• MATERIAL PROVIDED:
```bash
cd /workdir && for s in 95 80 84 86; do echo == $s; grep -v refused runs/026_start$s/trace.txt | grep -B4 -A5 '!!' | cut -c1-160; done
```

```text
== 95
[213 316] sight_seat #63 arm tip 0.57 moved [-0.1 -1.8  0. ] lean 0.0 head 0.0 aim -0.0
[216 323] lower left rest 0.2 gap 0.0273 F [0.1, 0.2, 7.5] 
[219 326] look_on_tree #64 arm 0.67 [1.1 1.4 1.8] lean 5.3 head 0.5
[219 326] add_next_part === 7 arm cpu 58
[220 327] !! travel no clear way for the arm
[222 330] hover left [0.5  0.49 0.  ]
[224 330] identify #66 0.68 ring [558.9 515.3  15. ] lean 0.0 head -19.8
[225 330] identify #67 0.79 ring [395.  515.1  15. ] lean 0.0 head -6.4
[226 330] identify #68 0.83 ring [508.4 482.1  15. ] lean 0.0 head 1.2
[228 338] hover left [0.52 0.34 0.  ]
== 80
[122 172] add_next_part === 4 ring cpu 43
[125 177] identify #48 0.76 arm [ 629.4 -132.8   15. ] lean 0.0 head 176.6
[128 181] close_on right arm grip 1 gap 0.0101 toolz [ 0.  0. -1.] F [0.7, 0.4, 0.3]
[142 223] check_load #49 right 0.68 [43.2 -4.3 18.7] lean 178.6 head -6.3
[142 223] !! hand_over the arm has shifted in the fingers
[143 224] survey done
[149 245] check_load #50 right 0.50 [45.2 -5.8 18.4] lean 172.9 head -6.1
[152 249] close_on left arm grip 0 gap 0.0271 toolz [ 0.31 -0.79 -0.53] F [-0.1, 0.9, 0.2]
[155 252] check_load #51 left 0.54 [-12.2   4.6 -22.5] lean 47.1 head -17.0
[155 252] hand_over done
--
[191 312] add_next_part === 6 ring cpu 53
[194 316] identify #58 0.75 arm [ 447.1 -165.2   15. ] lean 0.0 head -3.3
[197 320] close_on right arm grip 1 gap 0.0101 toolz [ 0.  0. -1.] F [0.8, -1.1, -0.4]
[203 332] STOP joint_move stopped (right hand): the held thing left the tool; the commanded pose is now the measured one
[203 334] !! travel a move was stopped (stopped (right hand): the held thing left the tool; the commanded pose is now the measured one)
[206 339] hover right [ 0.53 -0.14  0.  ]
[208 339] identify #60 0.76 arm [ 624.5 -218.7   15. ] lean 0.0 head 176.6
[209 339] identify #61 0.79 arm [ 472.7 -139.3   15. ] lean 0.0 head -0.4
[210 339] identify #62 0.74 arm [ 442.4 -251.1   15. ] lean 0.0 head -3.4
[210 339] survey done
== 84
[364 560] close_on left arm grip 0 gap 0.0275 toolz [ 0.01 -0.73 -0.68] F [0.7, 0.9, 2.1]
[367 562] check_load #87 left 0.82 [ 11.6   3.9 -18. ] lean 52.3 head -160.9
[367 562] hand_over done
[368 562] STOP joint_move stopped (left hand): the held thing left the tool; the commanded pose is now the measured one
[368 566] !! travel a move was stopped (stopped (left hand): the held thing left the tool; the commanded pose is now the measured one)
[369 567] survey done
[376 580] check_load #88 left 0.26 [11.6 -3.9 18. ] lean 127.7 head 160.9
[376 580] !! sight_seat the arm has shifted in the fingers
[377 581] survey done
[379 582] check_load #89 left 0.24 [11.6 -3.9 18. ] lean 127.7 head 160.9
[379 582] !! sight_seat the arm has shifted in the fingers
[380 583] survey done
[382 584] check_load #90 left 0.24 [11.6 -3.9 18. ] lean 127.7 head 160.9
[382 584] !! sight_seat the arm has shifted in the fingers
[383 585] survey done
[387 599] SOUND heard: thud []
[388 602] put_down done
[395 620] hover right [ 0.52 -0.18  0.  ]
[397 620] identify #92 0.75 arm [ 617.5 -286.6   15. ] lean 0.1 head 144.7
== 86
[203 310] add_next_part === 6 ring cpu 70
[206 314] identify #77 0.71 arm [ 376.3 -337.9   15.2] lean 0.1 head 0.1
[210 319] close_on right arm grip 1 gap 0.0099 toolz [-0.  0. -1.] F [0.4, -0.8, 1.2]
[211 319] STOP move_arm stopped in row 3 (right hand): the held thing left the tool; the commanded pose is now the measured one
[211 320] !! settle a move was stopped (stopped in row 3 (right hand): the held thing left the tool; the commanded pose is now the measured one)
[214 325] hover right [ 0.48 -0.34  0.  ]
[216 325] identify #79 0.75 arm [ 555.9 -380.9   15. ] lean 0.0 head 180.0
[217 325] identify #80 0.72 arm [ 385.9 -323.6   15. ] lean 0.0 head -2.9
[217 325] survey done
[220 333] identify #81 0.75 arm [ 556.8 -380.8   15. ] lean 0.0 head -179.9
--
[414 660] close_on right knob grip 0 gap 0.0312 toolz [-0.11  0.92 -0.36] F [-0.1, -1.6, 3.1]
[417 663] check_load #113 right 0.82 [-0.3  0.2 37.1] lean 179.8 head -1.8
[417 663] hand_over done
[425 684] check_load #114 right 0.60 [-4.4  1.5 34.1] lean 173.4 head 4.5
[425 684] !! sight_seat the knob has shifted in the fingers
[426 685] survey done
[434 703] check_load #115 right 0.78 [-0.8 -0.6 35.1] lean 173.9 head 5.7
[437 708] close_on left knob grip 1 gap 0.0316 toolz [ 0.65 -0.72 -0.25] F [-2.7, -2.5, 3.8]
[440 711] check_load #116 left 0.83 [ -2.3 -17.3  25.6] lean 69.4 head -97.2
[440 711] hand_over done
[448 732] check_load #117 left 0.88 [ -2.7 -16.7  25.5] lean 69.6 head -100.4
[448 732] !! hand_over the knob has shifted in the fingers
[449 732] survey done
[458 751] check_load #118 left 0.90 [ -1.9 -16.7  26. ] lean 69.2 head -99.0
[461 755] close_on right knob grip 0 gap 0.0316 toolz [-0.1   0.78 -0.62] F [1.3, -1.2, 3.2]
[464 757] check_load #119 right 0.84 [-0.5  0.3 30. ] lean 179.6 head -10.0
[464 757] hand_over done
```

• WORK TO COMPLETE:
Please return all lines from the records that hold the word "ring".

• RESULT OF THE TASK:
[224 330] identify #66 0.68 ring [558.9 515.3  15. ] lean 0.0 head -19.8
[225 330] identify #67 0.79 ring [395.  515.1  15. ] lean 0.0 head -6.4
[226 330] identify #68 0.83 ring [508.4 482.1  15. ] lean 0.0 head 1.2
[122 172] add_next_part === 4 ring cpu 43
[191 312] add_next_part === 6 ring cpu 53
[203 310] add_next_part === 6 ring cpu 70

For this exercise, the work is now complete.